Brooklyn, one building at a time.

Name: The Woodhull
Address: 62-66 Pierrepont Street
Cross Streets: Hicks and Henry Streets
Neighborhood: Brooklyn Heights
Year Built: 1911
Architectural Style: Renaissance/Colonial Revivals
Architect: George Fred Pelham
Other Work by Architect: Upscale apartment buildings, row houses and hotels, all over Manhattan.
Landmarked: Yes, part of Brooklyn Heights HD (1965)

The story: In 1841, John Phillip Thurston purchased a small home in Brooklyn as a place from which to conduct business, and for his family. He was from Portland, Maine, one of the many New Englanders who came to Brooklyn to trade in commodities. Sugar was his business, and he ran a successful commissions business trading with plantation owners and sugar brokers in Cuba. The small house on Pierrepont Street was surrounded by fields still, and the garden gate to the Thurston home opened up onto Montague Street, giving the property the full width of a city block. Thurston didn’t live here long, he died soon after moving here, and his business was continued by his son, Frederick. Frederick enlarged the house, and it was a comfortable home for himself and his two unmarried sisters.

Caroline Thurston died in 1894, and the remaining sister, philanthropist Ellen Thurston, died in 1897. The house passed on to the Hazen family, and in 1904, the Van Bergen family. The death of John P. Van Bergen, at the age of 87, in 1908 spurred that family to sell the house yet again. By now, Brooklyn Heights was seeing a change in the kinds of residences that were being built there. Single family row houses and an occasional free standing mansion predominated the landscape, but new construction in the early 1900s consisted of large apartment buildings and residential hotels.
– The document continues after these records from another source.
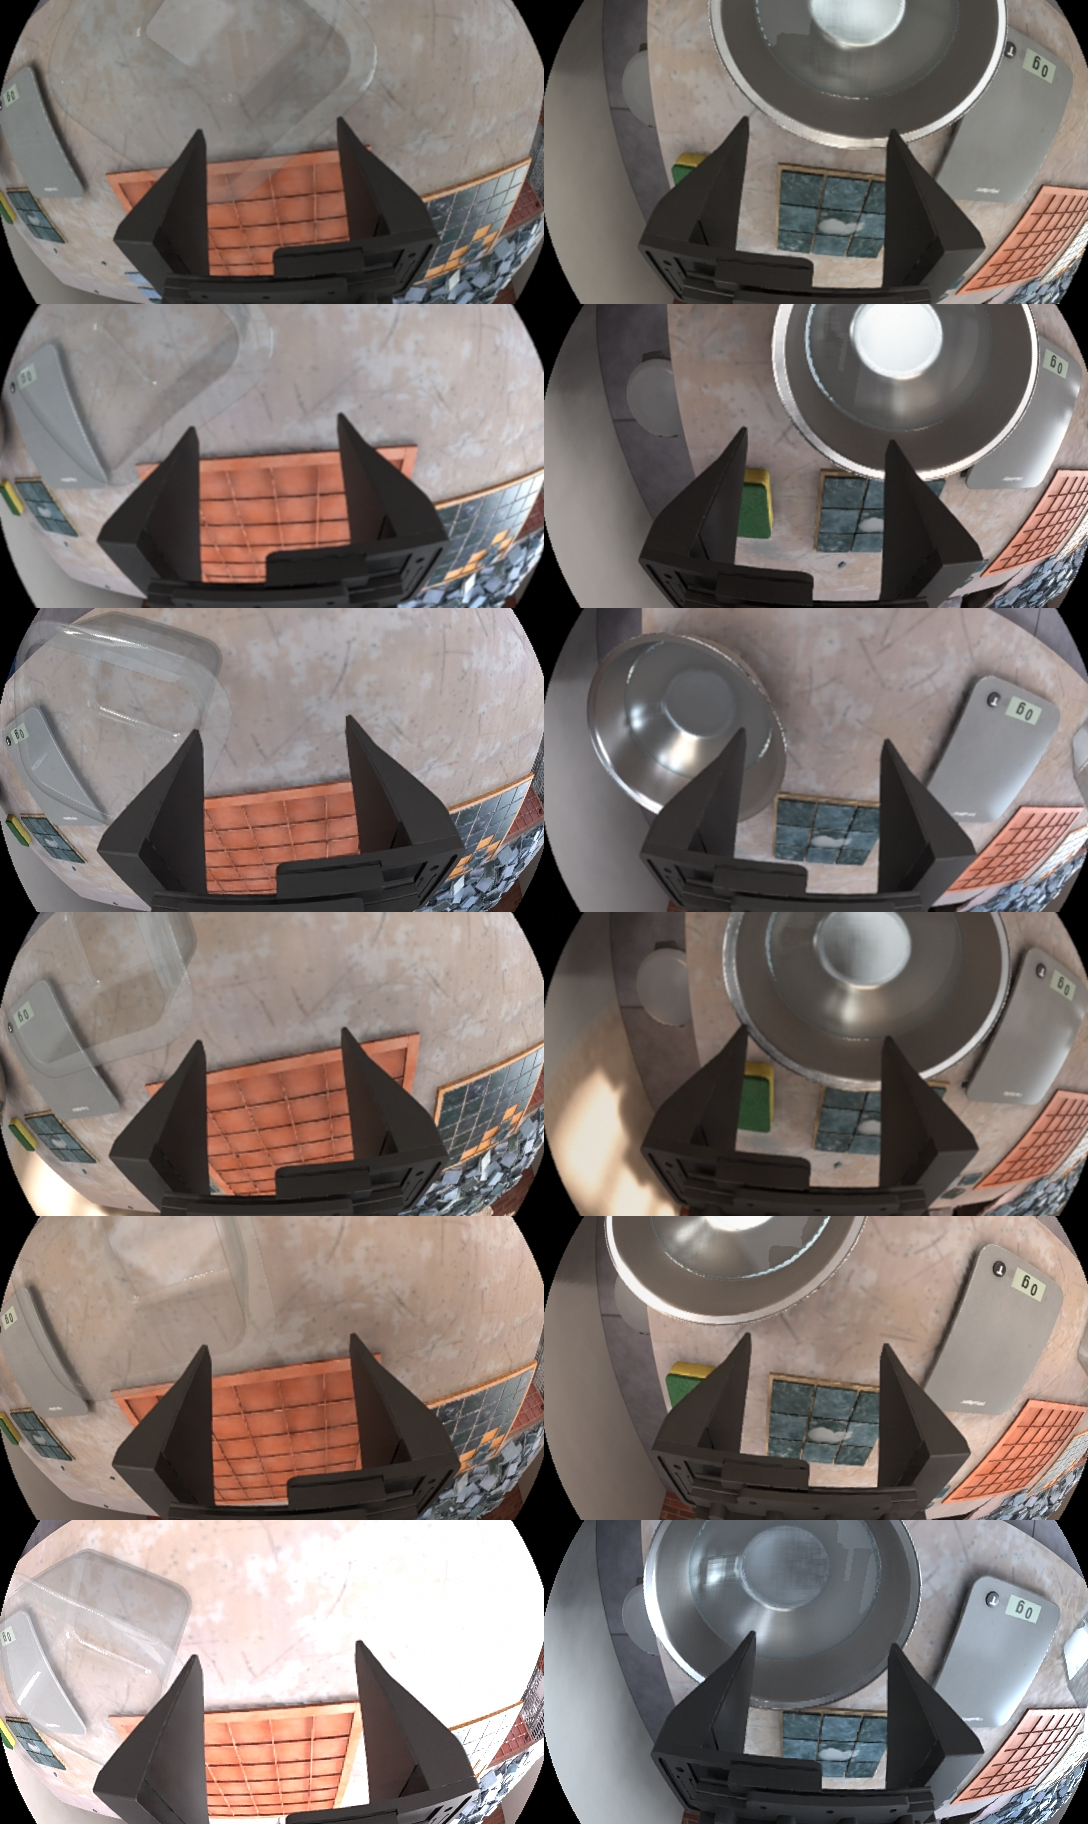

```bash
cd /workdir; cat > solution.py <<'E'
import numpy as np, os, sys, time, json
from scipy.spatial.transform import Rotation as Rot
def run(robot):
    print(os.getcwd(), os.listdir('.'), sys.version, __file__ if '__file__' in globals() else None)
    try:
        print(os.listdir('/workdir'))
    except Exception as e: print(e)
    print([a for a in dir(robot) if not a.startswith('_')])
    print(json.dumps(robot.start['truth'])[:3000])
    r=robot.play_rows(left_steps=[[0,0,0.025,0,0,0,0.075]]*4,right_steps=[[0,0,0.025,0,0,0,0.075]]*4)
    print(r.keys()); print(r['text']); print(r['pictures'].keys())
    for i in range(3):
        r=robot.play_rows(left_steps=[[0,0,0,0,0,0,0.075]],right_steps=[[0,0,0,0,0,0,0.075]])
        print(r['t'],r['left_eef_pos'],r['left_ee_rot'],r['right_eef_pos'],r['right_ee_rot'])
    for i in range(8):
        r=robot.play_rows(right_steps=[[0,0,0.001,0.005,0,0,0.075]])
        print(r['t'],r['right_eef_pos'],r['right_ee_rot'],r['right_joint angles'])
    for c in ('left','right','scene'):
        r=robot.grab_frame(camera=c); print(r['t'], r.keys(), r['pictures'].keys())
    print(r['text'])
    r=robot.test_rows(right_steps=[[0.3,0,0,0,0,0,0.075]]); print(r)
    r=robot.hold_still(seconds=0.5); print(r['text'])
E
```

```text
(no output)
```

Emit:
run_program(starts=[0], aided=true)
Upper crust New Yorkers were finally getting over their aversion to apartment living, due in great part to the beauty of the posh apartments that were being built in Manhattan and Brooklyn. The Brooklyn Eagle wrote in 1911 that the prejudices of old time residents to new type domiciles had been overcome, with 187 new permits for apartment buildings filed so far that year.

Since its founding, Brooklyn Heights had always been popular with those working in Lower Manhattan, and now more and more people of means wanted to live just across the river from their jobs. These new apartments and residential hotels were making that possible with great style. The purchaser of 82 Pierrepont, Realty Associates, also bought the buildings next door, and tore all three houses down to build The Woodhull. It was built in 1910-11 and opened at the end of 1911. The architect of the project was George Fred Pelham, a successful architect with a busy practice in Manhattan.

Pelham was born in Ottawa, Ontario, in 1867. His father, George Brown Pelham, was also an architect, and had come to New York City to practice in 1875. Young George came to NY and studied privately with his father, eventually becoming the draughtsman for the company. In 1890, he opened his own firm, specializing in hotels, apartment buildings and fine row houses. He started out designing in the Romanesque Revival style of architecture; all brownstone and arches, but progressed with the changing of styles over the years, mastering the Gothic Revival, Renaissance Revival , Beaux-Arts and Colonial Revival styles, as well.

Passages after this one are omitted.